A method operating on this basis is already known and disclosed in German patent publication 4,138,765 which corresponds to U. S. patent application Ser. No. 07/818,884, filed Jan. 10, 1992, now abandoned.
In this known method, a crankshaft angular region which is characterized as a segment is assigned to a specific region of the piston movement of each cylinder. The segments are realized, for example, by markings on a transducer wheel coupled to the crankshaft. The segment time in which the crankshaft passes through this angular region is dependent, inter alia, upon the energy converted in the combustion stroke. Misfires lead to an increase of the segment times detected in synchronism with the ignition. According to the known method, a criterion for the rough running of the engine is computed from the differences of the segment times. In addition, slow dynamic operations such as the increase of the engine rpm for a vehicle acceleration are mathematically compensated. A rough-running value which is computed in this way for each ignition, is likewise compared ignition-synchronously to a predetermined threshold value. Exceeding this threshold value is evaluated as a misfire. The threshold value is dependent, as may be required, from operating parameters such as load and engine speed (rpm).
The reliability of the method is dependent decisively upon the precision with which the rpm of the crankshaft can be determined from the segment times. The segment time determination is dependent upon the accuracy with which the markings can be produced on the transducer wheel during manufacture. These mechanical inaccuracies can be mathematically eliminated. For this purpose, it is known from U.S. Pat. No. 5,428,991 to form, for example, three segment times per crankshaft revolution during overrun operation. One of the three segment times is viewed as a reference segment. The deviations of the segment times of the two remaining segments to the segment time of the reference segment are determined. From the deviations, corrective values are so formed that the segment times are the same with respect to each other. These segment times are determined in overrun operation and are logically coupled to the corrective values.

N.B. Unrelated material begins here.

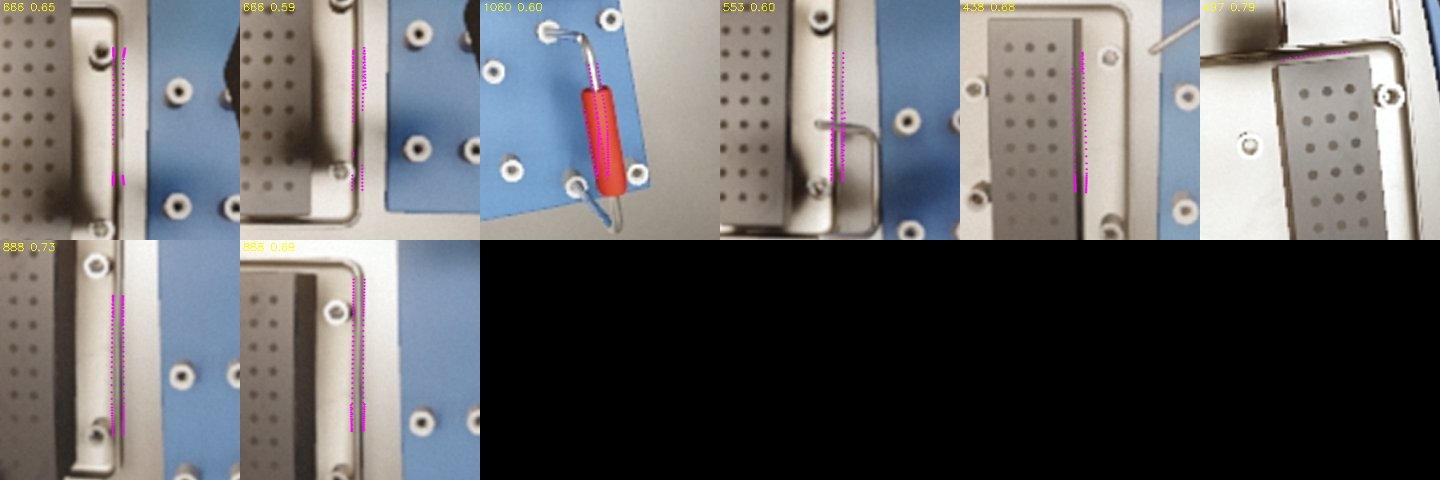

Segment times can be determined in normal operation outside of overrun operation and can be logically coupled to the corrective values. Deviations of these segment times are therefore independent of manufacturing accuracies of the transducer wheel and indicate other causes.
When misfires are recognized from the detected rpm trace, then additional influences on the rpm are to be considered which are not caused by misfires. An example of such influences to be considered are torsion vibrations which are superposed on the rotational movement of the crankshaft. These occur primarily at high rpm during fired operation and lead to a systematic increase or decrease of the segment times of individual cylinders so that the misfire detection is made more difficult. For this reason, and also for differences between individual engines (caused by wear or manufacturing inaccuracies), a base noise in the form of a spread of the segment times remains which cannot be attributed to misfires. Actual misfires are that much more difficult to distinguish from this base noise the fewer individual misfires act upon the rpm of the crankshaft. The reliability of the misfire detection therefore drops with an increase in the numbers of the cylinders of the engine and with increasing rpm as well as with decreasing load.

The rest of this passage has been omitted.